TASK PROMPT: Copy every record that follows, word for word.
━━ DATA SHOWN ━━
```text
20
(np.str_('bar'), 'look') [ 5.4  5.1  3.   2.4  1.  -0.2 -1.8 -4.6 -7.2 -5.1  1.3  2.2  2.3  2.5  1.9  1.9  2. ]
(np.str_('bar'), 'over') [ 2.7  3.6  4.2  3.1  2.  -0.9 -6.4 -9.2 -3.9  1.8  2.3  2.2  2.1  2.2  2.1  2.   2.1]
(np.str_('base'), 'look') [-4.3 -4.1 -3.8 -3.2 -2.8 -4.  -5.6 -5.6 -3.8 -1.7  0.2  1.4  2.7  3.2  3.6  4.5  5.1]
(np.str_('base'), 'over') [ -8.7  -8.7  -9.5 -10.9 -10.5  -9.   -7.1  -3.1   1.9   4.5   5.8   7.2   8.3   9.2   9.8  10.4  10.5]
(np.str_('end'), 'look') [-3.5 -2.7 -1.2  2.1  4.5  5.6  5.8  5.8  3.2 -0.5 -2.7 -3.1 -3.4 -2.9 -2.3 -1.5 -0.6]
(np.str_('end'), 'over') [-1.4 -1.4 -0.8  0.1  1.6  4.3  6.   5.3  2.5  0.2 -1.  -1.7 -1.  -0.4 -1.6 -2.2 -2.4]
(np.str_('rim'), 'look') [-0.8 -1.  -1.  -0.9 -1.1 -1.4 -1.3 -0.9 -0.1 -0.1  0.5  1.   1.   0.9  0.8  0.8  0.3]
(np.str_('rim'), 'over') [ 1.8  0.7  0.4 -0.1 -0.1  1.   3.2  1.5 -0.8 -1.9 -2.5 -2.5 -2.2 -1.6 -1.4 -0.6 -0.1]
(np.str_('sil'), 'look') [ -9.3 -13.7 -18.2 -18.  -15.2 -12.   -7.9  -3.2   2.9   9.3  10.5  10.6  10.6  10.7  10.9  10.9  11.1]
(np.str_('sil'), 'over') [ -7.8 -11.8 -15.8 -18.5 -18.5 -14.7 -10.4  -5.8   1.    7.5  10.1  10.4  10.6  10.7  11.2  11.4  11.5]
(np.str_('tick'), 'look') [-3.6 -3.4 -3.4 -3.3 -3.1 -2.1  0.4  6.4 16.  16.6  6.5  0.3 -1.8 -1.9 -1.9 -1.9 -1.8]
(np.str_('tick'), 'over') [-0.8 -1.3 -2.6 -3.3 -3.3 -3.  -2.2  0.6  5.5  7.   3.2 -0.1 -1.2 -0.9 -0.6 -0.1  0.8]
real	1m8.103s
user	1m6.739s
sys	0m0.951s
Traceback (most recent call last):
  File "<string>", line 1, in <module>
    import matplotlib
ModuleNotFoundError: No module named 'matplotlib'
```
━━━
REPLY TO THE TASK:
```text
20
(np.str_('bar'), 'look') [ 5.4  5.1  3.   2.4  1.  -0.2 -1.8 -4.6 -7.2 -5.1  1.3  2.2  2.3  2.5  1.9  1.9  2. ]
(np.str_('bar'), 'over') [ 2.7  3.6  4.2  3.1  2.  -0.9 -6.4 -9.2 -3.9  1.8  2.3  2.2  2.1  2.2  2.1  2.   2.1]
(np.str_('base'), 'look') [-4.3 -4.1 -3.8 -3.2 -2.8 -4.  -5.6 -5.6 -3.8 -1.7  0.2  1.4  2.7  3.2  3.6  4.5  5.1]
(np.str_('base'), 'over') [ -8.7  -8.7  -9.5 -10.9 -10.5  -9.   -7.1  -3.1   1.9   4.5   5.8   7.2   8.3   9.2   9.8  10.4  10.5]
(np.str_('end'), 'look') [-3.5 -2.7 -1.2  2.1  4.5  5.6  5.8  5.8  3.2 -0.5 -2.7 -3.1 -3.4 -2.9 -2.3 -1.5 -0.6]
(np.str_('end'), 'over') [-1.4 -1.4 -0.8  0.1  1.6  4.3  6.   5.3  2.5  0.2 -1.  -1.7 -1.  -0.4 -1.6 -2.2 -2.4]
(np.str_('rim'), 'look') [-0.8 -1.  -1.  -0.9 -1.1 -1.4 -1.3 -0.9 -0.1 -0.1  0.5  1.   1.   0.9  0.8  0.8  0.3]
(np.str_('rim'), 'over') [ 1.8  0.7  0.4 -0.1 -0.1  1.   3.2  1.5 -0.8 -1.9 -2.5 -2.5 -2.2 -1.6 -1.4 -0.6 -0.1]
(np.str_('sil'), 'look') [ -9.3 -13.7 -18.2 -18.  -15.2 -12.   -7.9  -3.2   2.9   9.3  10.5  10.6  10.6  10.7  10.9  10.9  11.1]
(np.str_('sil'), 'over') [ -7.8 -11.8 -15.8 -18.5 -18.5 -14.7 -10.4  -5.8   1.    7.5  10.1  10.4  10.6  10.7  11.2  11.4  11.5]
(np.str_('tick'), 'look') [-3.6 -3.4 -3.4 -3.3 -3.1 -2.1  0.4  6.4 16.  16.6  6.5  0.3 -1.8 -1.9 -1.9 -1.9 -1.8]
(np.str_('tick'), 'over') [-0.8 -1.3 -2.6 -3.3 -3.3 -3.  -2.2  0.6  5.5  7.   3.2 -0.1 -1.2 -0.9 -0.6 -0.1  0.8]
real	1m8.103s
user	1m6.739s
sys	0m0.951s
Traceback (most recent call last):
  File "<string>", line 1, in <module>
    import matplotlib
ModuleNotFoundError: No module named 'matplotlib'
```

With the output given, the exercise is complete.